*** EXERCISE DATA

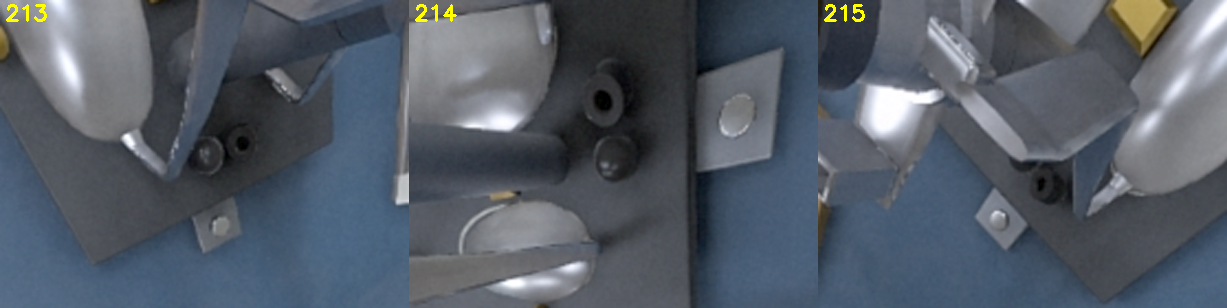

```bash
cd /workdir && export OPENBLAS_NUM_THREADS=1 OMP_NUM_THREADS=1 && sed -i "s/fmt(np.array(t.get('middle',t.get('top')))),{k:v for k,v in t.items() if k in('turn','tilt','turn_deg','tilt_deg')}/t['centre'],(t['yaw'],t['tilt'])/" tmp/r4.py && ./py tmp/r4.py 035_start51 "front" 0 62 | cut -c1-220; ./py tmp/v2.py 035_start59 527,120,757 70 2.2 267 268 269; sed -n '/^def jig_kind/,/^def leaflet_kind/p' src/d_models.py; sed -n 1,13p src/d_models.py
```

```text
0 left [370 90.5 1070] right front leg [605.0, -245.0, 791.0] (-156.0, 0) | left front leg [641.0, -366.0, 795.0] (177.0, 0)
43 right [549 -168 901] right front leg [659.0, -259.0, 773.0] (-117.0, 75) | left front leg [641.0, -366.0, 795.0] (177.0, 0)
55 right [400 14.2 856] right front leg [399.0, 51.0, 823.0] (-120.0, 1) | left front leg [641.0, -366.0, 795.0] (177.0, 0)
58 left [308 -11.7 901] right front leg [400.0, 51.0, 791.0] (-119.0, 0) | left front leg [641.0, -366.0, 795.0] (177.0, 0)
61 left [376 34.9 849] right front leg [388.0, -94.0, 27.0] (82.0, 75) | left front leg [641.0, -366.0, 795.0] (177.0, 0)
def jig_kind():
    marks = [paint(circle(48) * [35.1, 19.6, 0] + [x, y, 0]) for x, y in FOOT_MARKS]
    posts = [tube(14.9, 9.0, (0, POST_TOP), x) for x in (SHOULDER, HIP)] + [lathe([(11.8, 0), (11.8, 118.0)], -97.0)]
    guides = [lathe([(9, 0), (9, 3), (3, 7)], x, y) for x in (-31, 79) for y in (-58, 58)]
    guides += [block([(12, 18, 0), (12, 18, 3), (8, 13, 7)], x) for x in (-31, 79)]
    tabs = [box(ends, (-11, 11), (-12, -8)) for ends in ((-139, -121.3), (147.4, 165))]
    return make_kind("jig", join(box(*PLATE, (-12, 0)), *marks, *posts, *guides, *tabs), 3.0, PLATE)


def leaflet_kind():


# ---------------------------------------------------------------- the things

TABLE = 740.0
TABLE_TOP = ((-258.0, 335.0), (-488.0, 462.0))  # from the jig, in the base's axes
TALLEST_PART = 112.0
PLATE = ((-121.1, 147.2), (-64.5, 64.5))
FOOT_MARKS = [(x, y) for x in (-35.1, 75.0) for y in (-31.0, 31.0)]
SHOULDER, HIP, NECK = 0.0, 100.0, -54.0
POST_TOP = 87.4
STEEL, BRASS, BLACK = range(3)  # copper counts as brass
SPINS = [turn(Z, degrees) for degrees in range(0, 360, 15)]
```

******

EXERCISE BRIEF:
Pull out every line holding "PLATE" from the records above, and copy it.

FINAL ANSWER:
    return make_kind("jig", join(box(*PLATE, (-12, 0)), *marks, *posts, *guides, *tabs), 3.0, PLATE)
PLATE = ((-121.1, 147.2), (-64.5, 64.5))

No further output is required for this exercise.